Nopitri menambahkan bahwa berbagai kebijakan mengenai jaring pengaman sosial telah diupayakan untuk mengatasi krisis sosio-ekonomi. Berbagai bantuan sosial diluncurkan, dipantau dan dievaluasi apakah benar-benar sampai ke tangan yang membutuhkan. Berbagai pendanaan dari berbagai sektor pun digelontorkan untuk memastikan bahwa sokongan tersebut memang memperkuat keluarga dan anak-anak pada masa pandemi.
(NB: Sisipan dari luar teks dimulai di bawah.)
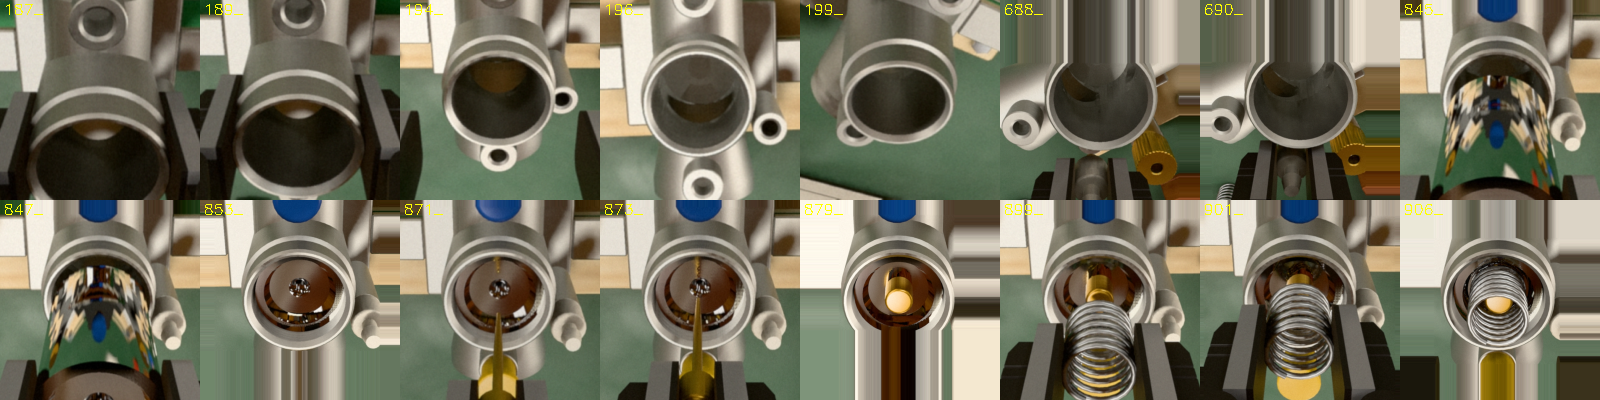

Dukungan ini tidak lain bagi kelompok rentan yang kurang beruntung untuk memiliki sistem pengaman sosial pada keluarga mereka dengan baik.
Ketika mengintip implementasi kebijakan yang ada, optimalisasi strategi harus sama komprehensifnya. Bukan hanya fokus pada penanganan krisis saat ini tetapi juga pada mendukung pemulihan dan membangun resiliensi sosial ke depannya. Nopitri menggarisbawahi beberapa langkah intervensi kebijakan serta masalah yang harus dioptimalkan, yakni:
Dukungan pendapatan: pendapatan untuk mengisi kesenjangan bagi seluruh pekerja, termasuk orang tua yang bekerja secara informal dan pekerjaan dengan jadwal yang tidak standar, melalui strategi seperti pembayaran tunai kepada keluarga, cuti berbayar, dan pengangguran. Pada masa COVID-19, tentu terdapat skema-skema yang mendukung dan membutuhkan optimalisasi lebih lanjut pada masa pemulihan ekonomi saat ini, seperti Subsidi Gaji bagi pekerja formal yang diampu oleh Kementerian Ketenagakerjaan, skema bantuan sosial produktif bagi pelaku Usaha Mikro, Kecil dan Menengah (UMKM) yang diampu oleh Kementerian UKM dan Koperasi dan Program Kartu Prakerja oleh Kementerian Perindustrian dan pihak terkait.
Dukungan pendidikan: dukungan untuk membantu orang tua kembali ke pasar tenaga kerja. Hal ini dapat didukung dengan berbagai skema yang diluncurkan oleh Kementerian Ketenagakerjaan, Kementerian UMKM dan Koperasi, Kementerian Perindustrian, Kementerian Pekerjaan Umum dan Perumahan Rakyat, dan lain-lain. Selain itu, pemerataan kesempatan ekonomi dapat dimaksimalkan melalui upaya implementasi Program Padat Karya (PPK) yang juga disinggung dalam agenda Pemulihan Ekonomi Nasional (PEN).
Jaring pengaman sosial dan kesehatan: peningkatan kelayakan dan manfaat untuk program kesehatan seperti Jaminan Kesehatan Nasional, bantuan makanan atau Program Sembako, dan program jaring pengaman lainnya untuk keluarga dan anak-anak. Berbagai aktor penting di sini tentunya adalah Kementerian Sosial dan Badan Penyelenggara Jaminan Sosial (BPJS) Kesehatan
Dukungan perumahan: bantuan perumahan, moratorium penggusuran, penyitaan, dan penutupan utilitas, termasuk untuk penyewa, dan langkah-langkah kuat untuk menangani kebutuhan keluarga tunawisma yang sangat rentan. Di sini, pemerintah daerah setempat dan dinas sosial terkait serta Kementerian Pekerjaan Umum dan Perumahan Rakyat menjadi aktor kunci.
Dukungan adopsi teknologi untuk pendidikan: strategi untuk mengatasi kesenjangan digital yang meningkatkan kemungkinan anak-anak dari keluarga dengan sumber daya yang lebih sedikit akan ketinggalan sekolah. Dalam hal ini, Kementerian Pendidikan dan Kebudayaan memiliki peranan penting yang juga didukung oleh aktor-aktor lain, baik lembaga masyarakat sipil, swasta, institusi pendidikan tinggi, dan lain-lain.